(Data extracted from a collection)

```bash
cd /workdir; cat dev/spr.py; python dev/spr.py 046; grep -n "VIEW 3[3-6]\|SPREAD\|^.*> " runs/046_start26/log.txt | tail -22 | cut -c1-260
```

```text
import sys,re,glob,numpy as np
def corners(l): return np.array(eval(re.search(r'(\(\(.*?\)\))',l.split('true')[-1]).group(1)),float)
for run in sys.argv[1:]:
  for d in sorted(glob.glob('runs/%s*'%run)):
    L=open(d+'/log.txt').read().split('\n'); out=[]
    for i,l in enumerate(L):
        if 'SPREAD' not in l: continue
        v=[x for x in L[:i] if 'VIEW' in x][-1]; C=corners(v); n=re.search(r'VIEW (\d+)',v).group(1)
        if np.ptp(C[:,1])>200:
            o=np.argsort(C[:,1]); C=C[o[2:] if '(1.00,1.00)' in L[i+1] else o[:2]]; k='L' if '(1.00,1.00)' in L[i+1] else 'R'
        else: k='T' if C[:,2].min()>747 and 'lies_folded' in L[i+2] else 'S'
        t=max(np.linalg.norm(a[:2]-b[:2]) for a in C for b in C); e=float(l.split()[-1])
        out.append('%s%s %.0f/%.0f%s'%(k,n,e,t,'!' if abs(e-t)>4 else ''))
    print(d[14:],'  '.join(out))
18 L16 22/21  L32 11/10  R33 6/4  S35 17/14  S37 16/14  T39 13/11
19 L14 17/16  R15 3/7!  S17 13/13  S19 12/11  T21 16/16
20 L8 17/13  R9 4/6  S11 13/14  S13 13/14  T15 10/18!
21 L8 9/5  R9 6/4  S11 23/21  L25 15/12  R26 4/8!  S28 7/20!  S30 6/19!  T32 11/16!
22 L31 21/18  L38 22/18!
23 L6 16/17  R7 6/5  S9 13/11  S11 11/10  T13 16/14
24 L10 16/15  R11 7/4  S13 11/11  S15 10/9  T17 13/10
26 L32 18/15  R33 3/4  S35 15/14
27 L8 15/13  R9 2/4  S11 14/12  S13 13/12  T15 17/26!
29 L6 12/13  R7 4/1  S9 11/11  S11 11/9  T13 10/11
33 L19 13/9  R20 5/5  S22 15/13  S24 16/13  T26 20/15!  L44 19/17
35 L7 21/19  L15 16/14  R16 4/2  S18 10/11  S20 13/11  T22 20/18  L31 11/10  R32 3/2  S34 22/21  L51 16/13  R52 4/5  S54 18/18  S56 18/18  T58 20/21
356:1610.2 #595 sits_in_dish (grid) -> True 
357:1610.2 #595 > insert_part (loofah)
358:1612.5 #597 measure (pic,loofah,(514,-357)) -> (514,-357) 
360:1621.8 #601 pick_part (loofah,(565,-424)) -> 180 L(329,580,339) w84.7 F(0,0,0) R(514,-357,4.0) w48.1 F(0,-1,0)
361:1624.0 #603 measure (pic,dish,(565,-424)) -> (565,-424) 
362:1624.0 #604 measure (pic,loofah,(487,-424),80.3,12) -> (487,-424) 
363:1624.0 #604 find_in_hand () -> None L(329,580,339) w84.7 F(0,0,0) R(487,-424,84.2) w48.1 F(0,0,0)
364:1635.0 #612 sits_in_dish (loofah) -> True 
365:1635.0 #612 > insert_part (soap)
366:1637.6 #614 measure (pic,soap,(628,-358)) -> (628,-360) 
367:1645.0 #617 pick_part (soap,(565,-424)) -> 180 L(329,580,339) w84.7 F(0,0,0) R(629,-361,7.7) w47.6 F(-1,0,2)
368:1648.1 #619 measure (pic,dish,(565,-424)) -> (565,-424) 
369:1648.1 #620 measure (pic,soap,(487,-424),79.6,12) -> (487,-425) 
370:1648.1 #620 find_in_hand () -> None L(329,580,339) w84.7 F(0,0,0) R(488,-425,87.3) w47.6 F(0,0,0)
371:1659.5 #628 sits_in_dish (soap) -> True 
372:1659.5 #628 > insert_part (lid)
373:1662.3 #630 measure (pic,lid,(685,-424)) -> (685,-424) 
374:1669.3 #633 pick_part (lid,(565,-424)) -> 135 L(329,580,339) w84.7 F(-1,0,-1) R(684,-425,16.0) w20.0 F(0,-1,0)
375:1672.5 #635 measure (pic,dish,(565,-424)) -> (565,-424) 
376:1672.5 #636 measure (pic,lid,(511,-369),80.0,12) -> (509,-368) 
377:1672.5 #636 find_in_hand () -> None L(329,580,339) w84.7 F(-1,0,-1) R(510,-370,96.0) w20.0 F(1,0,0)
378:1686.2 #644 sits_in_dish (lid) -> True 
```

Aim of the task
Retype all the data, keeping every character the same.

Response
```bash
cd /workdir; cat dev/spr.py; python dev/spr.py 046; grep -n "VIEW 3[3-6]\|SPREAD\|^.*> " runs/046_start26/log.txt | tail -22 | cut -c1-260
```

```text
import sys,re,glob,numpy as np
def corners(l): return np.array(eval(re.search(r'(\(\(.*?\)\))',l.split('true')[-1]).group(1)),float)
for run in sys.argv[1:]:
  for d in sorted(glob.glob('runs/%s*'%run)):
    L=open(d+'/log.txt').read().split('\n'); out=[]
    for i,l in enumerate(L):
        if 'SPREAD' not in l: continue
        v=[x for x in L[:i] if 'VIEW' in x][-1]; C=corners(v); n=re.search(r'VIEW (\d+)',v).group(1)
        if np.ptp(C[:,1])>200:
            o=np.argsort(C[:,1]); C=C[o[2:] if '(1.00,1.00)' in L[i+1] else o[:2]]; k='L' if '(1.00,1.00)' in L[i+1] else 'R'
        else: k='T' if C[:,2].min()>747 and 'lies_folded' in L[i+2] else 'S'
        t=max(np.linalg.norm(a[:2]-b[:2]) for a in C for b in C); e=float(l.split()[-1])
        out.append('%s%s %.0f/%.0f%s'%(k,n,e,t,'!' if abs(e-t)>4 else ''))
    print(d[14:],'  '.join(out))
18 L16 22/21  L32 11/10  R33 6/4  S35 17/14  S37 16/14  T39 13/11
19 L14 17/16  R15 3/7!  S17 13/13  S19 12/11  T21 16/16
20 L8 17/13  R9 4/6  S11 13/14  S13 13/14  T15 10/18!
21 L8 9/5  R9 6/4  S11 23/21  L25 15/12  R26 4/8!  S28 7/20!  S30 6/19!  T32 11/16!
22 L31 21/18  L38 22/18!
23 L6 16/17  R7 6/5  S9 13/11  S11 11/10  T13 16/14
24 L10 16/15  R11 7/4  S13 11/11  S15 10/9  T17 13/10
26 L32 18/15  R33 3/4  S35 15/14
27 L8 15/13  R9 2/4  S11 14/12  S13 13/12  T15 17/26!
29 L6 12/13  R7 4/1  S9 11/11  S11 11/9  T13 10/11
33 L19 13/9  R20 5/5  S22 15/13  S24 16/13  T26 20/15!  L44 19/17
35 L7 21/19  L15 16/14  R16 4/2  S18 10/11  S20 13/11  T22 20/18  L31 11/10  R32 3/2  S34 22/21  L51 16/13  R52 4/5  S54 18/18  S56 18/18  T58 20/21
356:1610.2 #595 sits_in_dish (grid) -> True 
357:1610.2 #595 > insert_part (loofah)
358:1612.5 #597 measure (pic,loofah,(514,-357)) -> (514,-357) 
360:1621.8 #601 pick_part (loofah,(565,-424)) -> 180 L(329,580,339) w84.7 F(0,0,0) R(514,-357,4.0) w48.1 F(0,-1,0)
361:1624.0 #603 measure (pic,dish,(565,-424)) -> (565,-424) 
362:1624.0 #604 measure (pic,loofah,(487,-424),80.3,12) -> (487,-424) 
363:1624.0 #604 find_in_hand () -> None L(329,580,339) w84.7 F(0,0,0) R(487,-424,84.2) w48.1 F(0,0,0)
364:1635.0 #612 sits_in_dish (loofah) -> True 
365:1635.0 #612 > insert_part (soap)
366:1637.6 #614 measure (pic,soap,(628,-358)) -> (628,-360) 
367:1645.0 #617 pick_part (soap,(565,-424)) -> 180 L(329,580,339) w84.7 F(0,0,0) R(629,-361,7.7) w47.6 F(-1,0,2)
368:1648.1 #619 measure (pic,dish,(565,-424)) -> (565,-424) 
369:1648.1 #620 measure (pic,soap,(487,-424),79.6,12) -> (487,-425) 
370:1648.1 #620 find_in_hand () -> None L(329,580,339) w84.7 F(0,0,0) R(488,-425,87.3) w47.6 F(0,0,0)
371:1659.5 #628 sits_in_dish (soap) -> True 
372:1659.5 #628 > insert_part (lid)
373:1662.3 #630 measure (pic,lid,(685,-424)) -> (685,-424) 
374:1669.3 #633 pick_part (lid,(565,-424)) -> 135 L(329,580,339) w84.7 F(-1,0,-1) R(684,-425,16.0) w20.0 F(0,-1,0)
375:1672.5 #635 measure (pic,dish,(565,-424)) -> (565,-424) 
376:1672.5 #636 measure (pic,lid,(511,-369),80.0,12) -> (509,-368) 
377:1672.5 #636 find_in_hand () -> None L(329,580,339) w84.7 F(-1,0,-1) R(510,-370,96.0) w20.0 F(1,0,0)
378:1686.2 #644 sits_in_dish (lid) -> True 
```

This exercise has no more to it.